Набросав вполне рабочий, пусть и скрипуче-напыщенный черновик, Джон оказывается вместе с Карен в ресторане рядом с редакцией — это одно из многих десятков старых государственных заведений, где вяло подают одинаковую, едва съедобную еду. Они сидят над состряпанными командной экономикой салатами и включенным в пятилетний план паприкашем, Джон то включается, то отключается от оживленного монолога Карен. Чтобы кипели котлы разговора, ей нужно совсем немного топлива. Джон слушает, мыкая и гмыкая. Она описывает детство в Нью-Йорке, колледж в Пенсильвании, упоминает венгерского бойфренда. Нет, не то чтобы бойфренда, «короткая связь, — вздох пресыщения, красно-оранжевая курятина на вилке зависла прямо напротив ее рта, — чего, как я начинаю думать, только и стоят все венгры, понимаешь?»
— Ты
— Трахать кусок
И Карен легко понеслась на сопредельную территорию — обсуждать сценарий, который уже рождается из ее венгерского опыта, крепкий, крепкий материал, она каждый божий день наблюдает, ее записные книжки, как она осторожничает, чтобы главный не заметил, что она работает над сценарием, как она пишет в кафе и собирается завести у себя салон, и…
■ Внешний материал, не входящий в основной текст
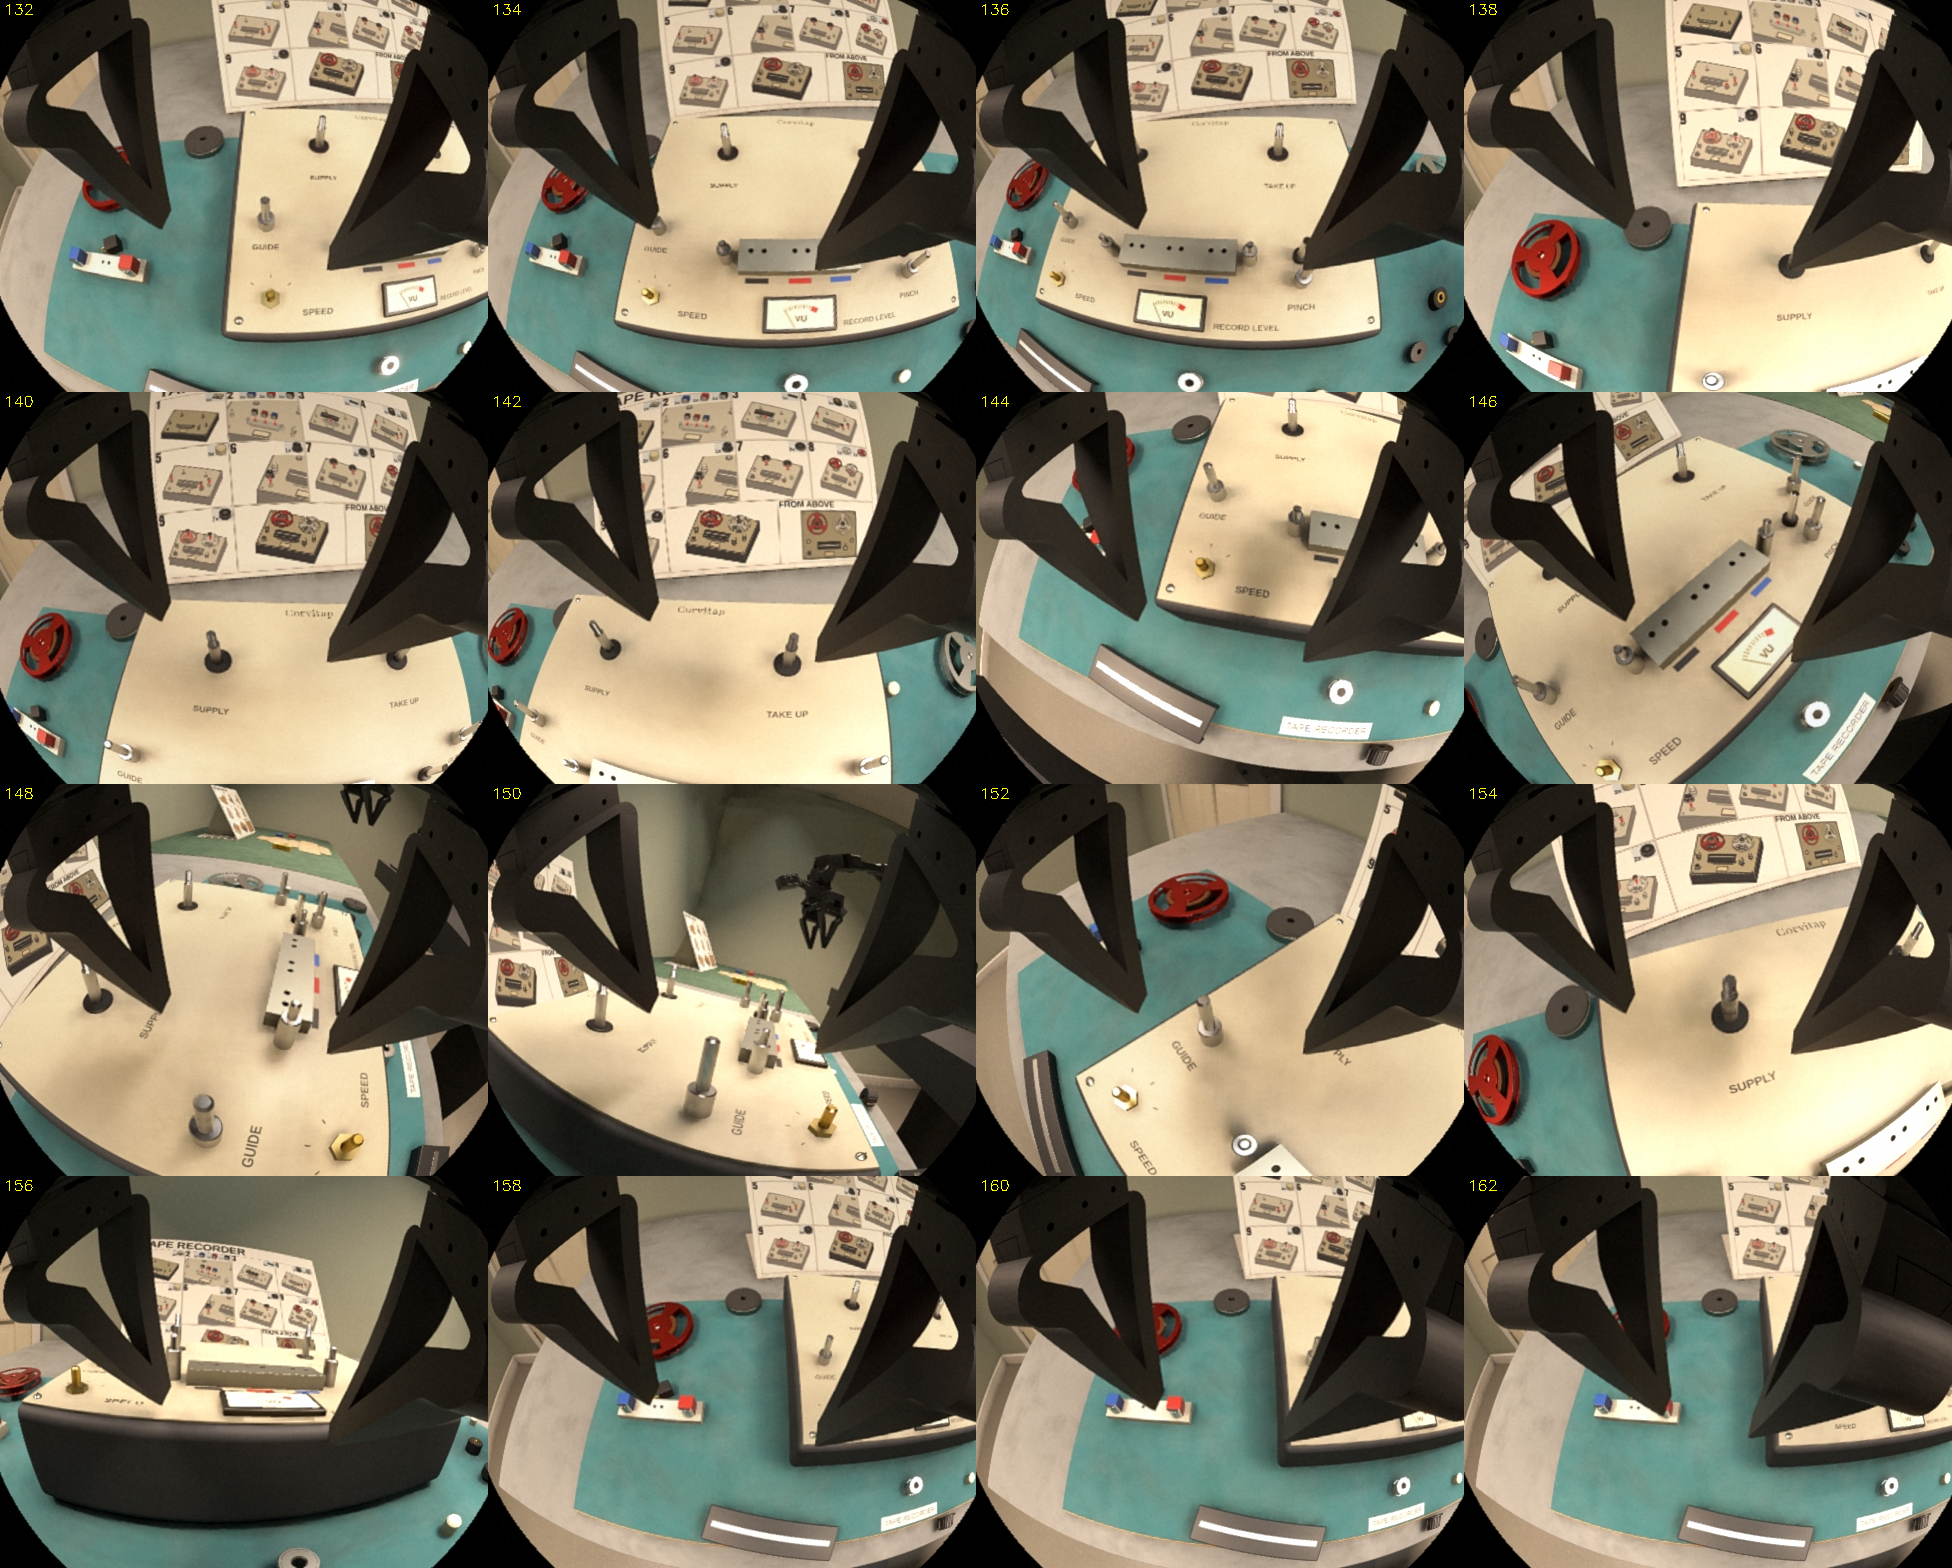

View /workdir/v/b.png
И Эмили стоит, зажав между зубов виноградину. Кусает ее, ягода почти лопается. Тени от камина гладят ее руки, танцуют вокруг шеи. Эмили ослабляет узел тоги…
— Потому что кто-то должен говорить этому поколению, нашему поколению,
Рука Эмили поднимается к груди, играет последними скрещенными концами исчезающего узла на сползающей простыне. Треск пламени теперь отчетлив, каждый щелчок и хлопок раздается на всю комнату…
— Спроси меня. Давай спроси меня. Я тебе скажу: последний раз, когда поколение оказывалось в такой ситуации, как наше, — 1919 год. Это
И вот тога — узел на плече, полотно, туго натянутое на груди, — падает, тает, переливаясь, стекает с живота за спину, будто какой-нибудь волшебник невыносимо плавно высвобождает Эмили из растворяющейся тоги, как из бутона; ее голова запрокинута, волосы раздувает сильный, дующий ниоткуда ветер…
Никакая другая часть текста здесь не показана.